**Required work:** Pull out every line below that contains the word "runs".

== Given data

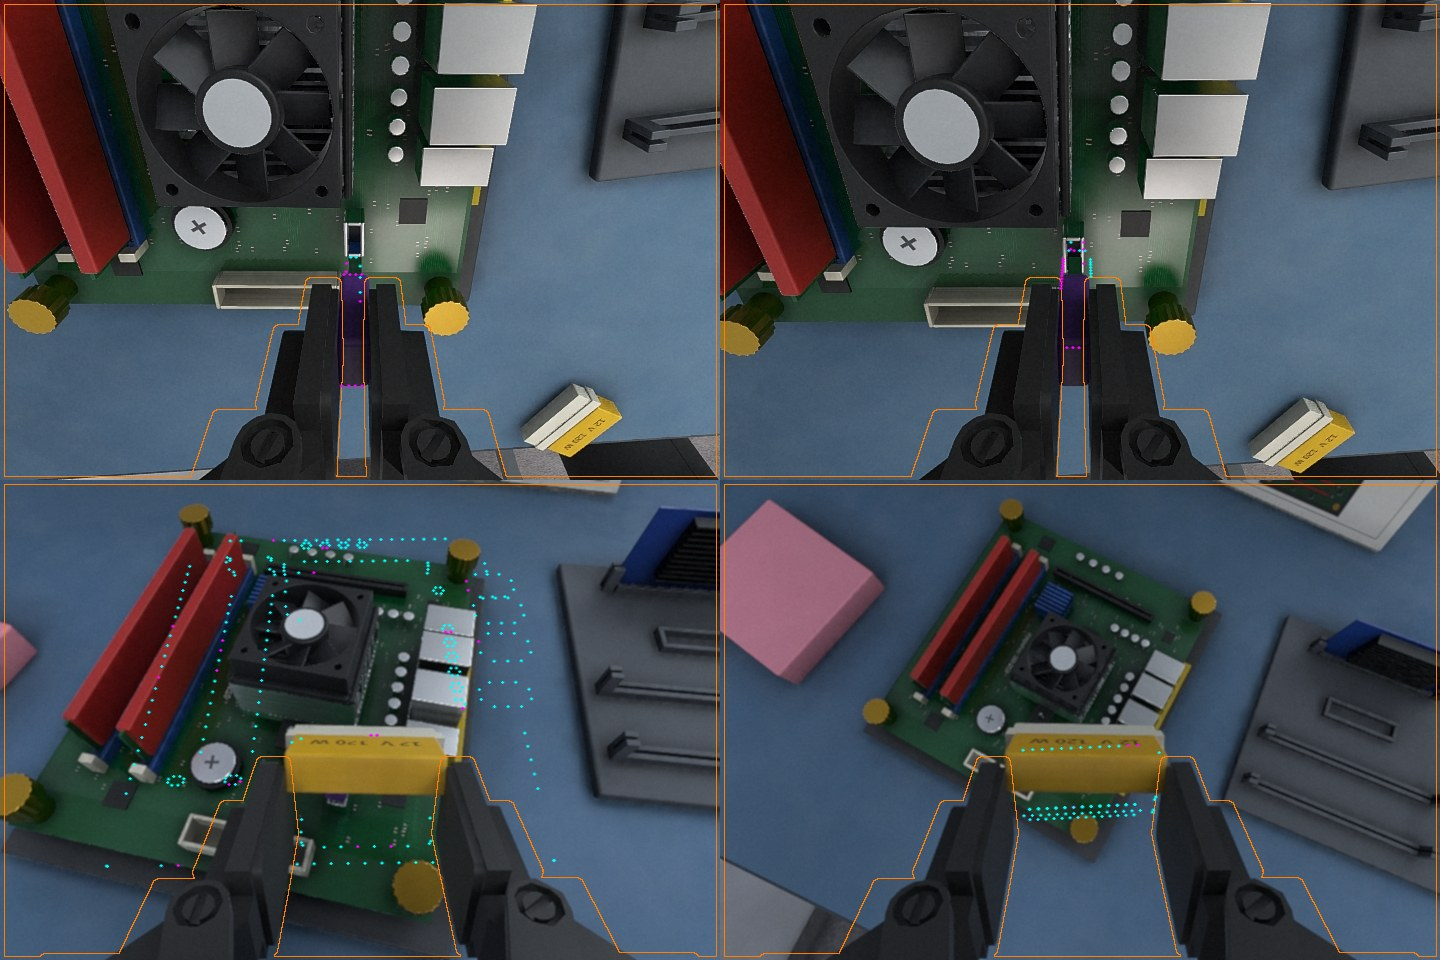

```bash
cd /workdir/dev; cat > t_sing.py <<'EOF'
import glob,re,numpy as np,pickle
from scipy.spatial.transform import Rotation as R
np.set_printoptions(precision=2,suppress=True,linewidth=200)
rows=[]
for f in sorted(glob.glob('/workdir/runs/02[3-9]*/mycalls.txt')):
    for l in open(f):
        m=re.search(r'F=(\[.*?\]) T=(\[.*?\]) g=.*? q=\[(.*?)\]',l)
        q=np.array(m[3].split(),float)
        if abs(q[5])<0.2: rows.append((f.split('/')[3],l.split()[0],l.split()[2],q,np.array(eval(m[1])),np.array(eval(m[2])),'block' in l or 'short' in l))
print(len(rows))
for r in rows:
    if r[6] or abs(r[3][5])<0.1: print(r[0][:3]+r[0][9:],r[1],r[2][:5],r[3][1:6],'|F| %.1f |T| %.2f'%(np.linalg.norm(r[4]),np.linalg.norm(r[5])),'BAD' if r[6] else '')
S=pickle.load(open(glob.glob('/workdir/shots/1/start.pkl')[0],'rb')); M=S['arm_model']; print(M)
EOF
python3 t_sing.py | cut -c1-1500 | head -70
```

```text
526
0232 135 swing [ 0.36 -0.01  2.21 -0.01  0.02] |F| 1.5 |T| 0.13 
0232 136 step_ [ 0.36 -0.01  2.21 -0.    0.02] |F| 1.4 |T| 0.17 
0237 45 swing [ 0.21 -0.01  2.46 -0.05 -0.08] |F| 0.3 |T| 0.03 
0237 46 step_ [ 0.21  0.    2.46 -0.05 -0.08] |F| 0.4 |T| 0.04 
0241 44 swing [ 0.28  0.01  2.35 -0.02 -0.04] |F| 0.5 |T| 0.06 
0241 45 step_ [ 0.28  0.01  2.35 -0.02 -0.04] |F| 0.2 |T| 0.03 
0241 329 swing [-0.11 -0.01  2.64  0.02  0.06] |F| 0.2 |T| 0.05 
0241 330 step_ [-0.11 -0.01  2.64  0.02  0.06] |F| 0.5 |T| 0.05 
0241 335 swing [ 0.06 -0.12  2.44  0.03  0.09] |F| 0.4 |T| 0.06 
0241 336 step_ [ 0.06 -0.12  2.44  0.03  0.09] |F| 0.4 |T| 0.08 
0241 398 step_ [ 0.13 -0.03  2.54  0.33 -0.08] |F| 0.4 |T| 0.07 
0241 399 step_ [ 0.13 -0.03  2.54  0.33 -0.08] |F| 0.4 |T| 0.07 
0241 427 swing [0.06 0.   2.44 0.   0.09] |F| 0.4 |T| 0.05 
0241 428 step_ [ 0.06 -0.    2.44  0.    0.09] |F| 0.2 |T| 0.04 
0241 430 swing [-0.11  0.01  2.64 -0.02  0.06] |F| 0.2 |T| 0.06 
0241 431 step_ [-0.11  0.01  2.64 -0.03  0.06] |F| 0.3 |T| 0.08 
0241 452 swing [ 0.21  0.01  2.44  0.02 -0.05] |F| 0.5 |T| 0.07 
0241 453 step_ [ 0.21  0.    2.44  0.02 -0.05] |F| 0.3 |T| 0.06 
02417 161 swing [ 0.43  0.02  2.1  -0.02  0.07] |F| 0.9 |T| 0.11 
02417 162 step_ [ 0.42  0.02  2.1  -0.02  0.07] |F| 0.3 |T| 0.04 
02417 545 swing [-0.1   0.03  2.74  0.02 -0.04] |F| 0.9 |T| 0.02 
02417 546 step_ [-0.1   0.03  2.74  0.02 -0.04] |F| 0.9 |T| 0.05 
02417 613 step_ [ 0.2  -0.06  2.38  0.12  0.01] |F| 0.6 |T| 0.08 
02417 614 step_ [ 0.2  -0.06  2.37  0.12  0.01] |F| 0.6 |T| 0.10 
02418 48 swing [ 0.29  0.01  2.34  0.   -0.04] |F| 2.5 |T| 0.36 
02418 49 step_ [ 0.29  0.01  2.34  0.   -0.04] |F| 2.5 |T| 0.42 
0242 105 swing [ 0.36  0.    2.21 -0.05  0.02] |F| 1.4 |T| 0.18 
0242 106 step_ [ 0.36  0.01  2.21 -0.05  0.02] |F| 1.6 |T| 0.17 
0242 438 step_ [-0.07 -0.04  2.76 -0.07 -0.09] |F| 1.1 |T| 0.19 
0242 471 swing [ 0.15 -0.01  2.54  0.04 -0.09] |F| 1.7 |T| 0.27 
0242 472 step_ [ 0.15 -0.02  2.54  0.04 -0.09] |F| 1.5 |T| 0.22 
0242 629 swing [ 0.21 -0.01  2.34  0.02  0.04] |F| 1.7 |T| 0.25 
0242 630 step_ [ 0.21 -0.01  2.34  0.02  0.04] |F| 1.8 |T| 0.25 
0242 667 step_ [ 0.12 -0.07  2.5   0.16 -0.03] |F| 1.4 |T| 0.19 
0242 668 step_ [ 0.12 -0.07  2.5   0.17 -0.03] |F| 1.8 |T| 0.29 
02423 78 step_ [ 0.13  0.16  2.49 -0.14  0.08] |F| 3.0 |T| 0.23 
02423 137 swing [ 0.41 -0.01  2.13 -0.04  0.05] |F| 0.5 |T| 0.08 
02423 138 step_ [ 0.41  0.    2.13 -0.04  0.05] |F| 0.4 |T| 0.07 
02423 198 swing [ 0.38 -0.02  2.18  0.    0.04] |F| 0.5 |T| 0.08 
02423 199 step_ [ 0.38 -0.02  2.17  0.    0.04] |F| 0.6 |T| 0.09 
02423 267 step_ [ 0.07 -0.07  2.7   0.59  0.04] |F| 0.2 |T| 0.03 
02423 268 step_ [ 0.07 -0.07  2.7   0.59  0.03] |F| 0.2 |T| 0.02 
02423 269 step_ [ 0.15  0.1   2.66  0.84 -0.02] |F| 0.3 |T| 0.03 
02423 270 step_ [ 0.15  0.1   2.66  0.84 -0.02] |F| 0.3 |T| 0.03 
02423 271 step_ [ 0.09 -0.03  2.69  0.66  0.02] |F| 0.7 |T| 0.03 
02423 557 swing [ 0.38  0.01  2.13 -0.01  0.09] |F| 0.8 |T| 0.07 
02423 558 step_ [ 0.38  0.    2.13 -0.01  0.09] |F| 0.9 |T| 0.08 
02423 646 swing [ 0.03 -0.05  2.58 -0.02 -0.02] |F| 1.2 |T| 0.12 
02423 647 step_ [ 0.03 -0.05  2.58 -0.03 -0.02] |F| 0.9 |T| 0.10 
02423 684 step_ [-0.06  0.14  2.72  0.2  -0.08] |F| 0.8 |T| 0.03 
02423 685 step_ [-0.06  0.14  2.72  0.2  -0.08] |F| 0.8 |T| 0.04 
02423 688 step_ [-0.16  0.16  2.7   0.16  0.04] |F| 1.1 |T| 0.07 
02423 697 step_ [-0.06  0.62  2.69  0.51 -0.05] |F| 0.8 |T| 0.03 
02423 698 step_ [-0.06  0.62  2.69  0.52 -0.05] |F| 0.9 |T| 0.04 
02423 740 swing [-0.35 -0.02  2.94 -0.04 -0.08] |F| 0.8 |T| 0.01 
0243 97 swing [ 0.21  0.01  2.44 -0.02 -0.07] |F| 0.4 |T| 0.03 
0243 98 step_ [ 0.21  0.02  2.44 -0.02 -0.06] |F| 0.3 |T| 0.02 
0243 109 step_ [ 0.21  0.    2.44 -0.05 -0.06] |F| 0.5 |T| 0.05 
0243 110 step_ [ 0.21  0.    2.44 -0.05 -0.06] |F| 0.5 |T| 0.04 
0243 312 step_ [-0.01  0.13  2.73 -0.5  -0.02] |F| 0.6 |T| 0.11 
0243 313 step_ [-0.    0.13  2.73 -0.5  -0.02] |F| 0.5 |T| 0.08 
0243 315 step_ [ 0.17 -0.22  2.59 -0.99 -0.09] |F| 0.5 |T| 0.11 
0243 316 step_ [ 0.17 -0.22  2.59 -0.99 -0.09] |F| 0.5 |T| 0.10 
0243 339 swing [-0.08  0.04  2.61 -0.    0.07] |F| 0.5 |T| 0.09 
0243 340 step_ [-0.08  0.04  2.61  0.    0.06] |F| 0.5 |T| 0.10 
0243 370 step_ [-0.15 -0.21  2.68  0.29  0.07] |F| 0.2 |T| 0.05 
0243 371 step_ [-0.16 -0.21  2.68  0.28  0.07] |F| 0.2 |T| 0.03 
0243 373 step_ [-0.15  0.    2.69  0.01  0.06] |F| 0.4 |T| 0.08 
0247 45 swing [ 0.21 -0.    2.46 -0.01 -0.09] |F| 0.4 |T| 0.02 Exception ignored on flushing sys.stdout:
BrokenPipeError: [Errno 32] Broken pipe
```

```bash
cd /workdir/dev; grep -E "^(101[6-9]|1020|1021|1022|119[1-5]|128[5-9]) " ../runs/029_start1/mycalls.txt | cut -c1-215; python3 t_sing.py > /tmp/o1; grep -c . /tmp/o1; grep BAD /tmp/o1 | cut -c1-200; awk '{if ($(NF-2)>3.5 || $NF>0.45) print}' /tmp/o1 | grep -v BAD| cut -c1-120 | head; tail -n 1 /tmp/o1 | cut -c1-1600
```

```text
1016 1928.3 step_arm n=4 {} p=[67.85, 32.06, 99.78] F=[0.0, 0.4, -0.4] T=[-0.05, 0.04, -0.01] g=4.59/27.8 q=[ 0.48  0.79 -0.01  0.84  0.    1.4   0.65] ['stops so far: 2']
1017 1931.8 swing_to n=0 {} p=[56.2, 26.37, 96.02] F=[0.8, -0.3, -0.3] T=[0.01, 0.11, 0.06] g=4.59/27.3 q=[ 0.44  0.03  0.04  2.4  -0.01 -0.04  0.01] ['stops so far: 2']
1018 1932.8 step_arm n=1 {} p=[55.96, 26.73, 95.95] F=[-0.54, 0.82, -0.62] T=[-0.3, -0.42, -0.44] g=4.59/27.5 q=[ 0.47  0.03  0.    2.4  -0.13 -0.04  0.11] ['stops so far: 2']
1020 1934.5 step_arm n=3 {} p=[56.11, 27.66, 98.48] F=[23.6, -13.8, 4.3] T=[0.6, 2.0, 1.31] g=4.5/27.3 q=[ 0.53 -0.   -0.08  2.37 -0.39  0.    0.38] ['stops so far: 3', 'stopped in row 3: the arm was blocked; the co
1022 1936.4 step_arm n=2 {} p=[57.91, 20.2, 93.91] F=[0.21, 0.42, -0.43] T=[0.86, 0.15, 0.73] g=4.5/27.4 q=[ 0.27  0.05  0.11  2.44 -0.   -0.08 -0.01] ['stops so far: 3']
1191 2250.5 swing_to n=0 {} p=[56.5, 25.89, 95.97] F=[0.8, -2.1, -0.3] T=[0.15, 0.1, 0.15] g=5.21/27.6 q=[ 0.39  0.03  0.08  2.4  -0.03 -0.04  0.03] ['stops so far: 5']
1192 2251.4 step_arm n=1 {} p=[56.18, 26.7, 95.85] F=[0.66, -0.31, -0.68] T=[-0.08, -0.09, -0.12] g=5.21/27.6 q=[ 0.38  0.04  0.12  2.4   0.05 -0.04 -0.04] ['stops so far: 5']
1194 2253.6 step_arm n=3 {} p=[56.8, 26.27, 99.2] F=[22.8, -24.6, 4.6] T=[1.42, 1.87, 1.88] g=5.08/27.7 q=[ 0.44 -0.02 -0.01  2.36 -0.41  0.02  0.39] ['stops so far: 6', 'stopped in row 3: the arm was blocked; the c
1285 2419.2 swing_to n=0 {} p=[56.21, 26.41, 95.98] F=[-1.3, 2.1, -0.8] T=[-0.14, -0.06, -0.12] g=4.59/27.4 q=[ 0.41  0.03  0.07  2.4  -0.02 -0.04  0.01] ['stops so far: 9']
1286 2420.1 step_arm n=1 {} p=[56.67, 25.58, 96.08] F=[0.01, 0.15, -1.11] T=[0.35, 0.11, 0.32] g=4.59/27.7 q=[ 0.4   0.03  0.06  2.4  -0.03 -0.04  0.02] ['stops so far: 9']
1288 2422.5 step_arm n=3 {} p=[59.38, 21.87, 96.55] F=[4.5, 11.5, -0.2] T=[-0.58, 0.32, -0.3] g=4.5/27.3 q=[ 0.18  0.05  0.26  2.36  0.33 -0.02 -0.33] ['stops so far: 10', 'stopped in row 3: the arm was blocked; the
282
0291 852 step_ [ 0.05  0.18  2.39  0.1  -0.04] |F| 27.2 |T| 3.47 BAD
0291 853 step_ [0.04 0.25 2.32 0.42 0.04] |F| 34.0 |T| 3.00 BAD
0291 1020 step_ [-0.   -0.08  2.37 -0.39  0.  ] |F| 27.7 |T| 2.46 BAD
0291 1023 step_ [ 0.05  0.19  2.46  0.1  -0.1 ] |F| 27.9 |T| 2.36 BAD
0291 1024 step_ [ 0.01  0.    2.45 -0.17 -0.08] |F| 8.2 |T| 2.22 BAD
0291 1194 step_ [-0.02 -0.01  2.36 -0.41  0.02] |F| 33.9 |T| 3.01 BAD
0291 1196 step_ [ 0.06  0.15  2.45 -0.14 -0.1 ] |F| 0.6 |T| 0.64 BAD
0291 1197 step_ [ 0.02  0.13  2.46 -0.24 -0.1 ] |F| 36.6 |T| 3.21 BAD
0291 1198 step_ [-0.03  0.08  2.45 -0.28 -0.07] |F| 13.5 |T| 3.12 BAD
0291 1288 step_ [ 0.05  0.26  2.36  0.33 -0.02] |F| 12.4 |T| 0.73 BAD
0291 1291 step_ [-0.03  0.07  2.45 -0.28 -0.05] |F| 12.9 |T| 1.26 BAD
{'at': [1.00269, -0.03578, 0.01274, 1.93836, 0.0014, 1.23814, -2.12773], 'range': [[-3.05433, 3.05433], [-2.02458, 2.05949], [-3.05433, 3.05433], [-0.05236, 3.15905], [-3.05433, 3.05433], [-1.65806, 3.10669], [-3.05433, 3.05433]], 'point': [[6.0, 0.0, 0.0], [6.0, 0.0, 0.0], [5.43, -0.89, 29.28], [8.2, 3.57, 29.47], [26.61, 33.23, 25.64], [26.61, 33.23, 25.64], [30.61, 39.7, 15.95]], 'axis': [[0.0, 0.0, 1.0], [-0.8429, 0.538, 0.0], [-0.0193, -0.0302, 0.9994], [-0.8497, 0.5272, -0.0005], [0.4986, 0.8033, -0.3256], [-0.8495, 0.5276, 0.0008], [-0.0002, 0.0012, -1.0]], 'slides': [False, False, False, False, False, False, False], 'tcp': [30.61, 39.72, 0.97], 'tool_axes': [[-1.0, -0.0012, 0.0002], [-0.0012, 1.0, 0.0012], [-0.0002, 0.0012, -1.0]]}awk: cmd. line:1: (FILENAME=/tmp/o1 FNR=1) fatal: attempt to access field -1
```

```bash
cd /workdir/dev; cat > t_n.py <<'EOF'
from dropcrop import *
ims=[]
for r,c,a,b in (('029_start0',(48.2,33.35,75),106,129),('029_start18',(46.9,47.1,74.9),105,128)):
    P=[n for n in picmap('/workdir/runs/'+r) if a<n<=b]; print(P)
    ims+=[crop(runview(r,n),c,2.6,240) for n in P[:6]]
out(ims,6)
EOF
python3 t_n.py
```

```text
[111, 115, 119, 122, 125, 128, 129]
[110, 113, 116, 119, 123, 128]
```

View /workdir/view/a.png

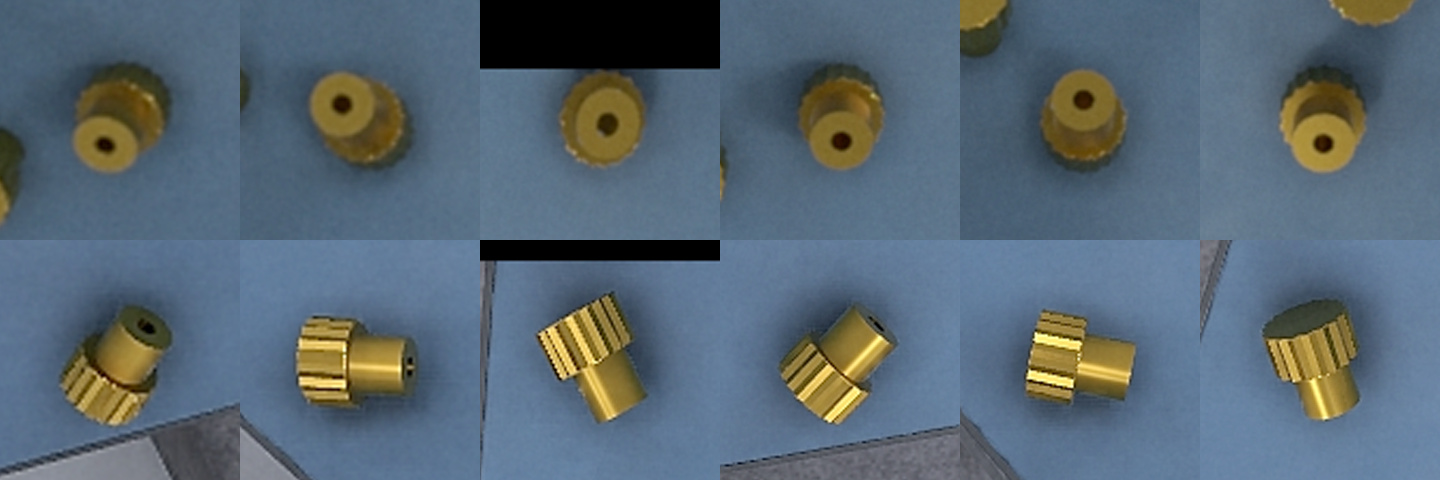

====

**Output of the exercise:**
for f in sorted(glob.glob('/workdir/runs/02[3-9]*/mycalls.txt')):
cd /workdir/dev; grep -E "^(101[6-9]|1020|1021|1022|119[1-5]|128[5-9]) " ../runs/029_start1/mycalls.txt | cut -c1-215; python3 t_sing.py > /tmp/o1; grep -c . /tmp/o1; grep BAD /tmp/o1 | cut -c1-200; awk '{if ($(NF-2)>3.5 || $NF>0.45) print}' /tmp/o1 | grep -v BAD| cut -c1-120 | head; tail -n 1 /tmp/o1 | cut -c1-1600
    P=[n for n in picmap('/workdir/runs/'+r) if a<n<=b]; print(P)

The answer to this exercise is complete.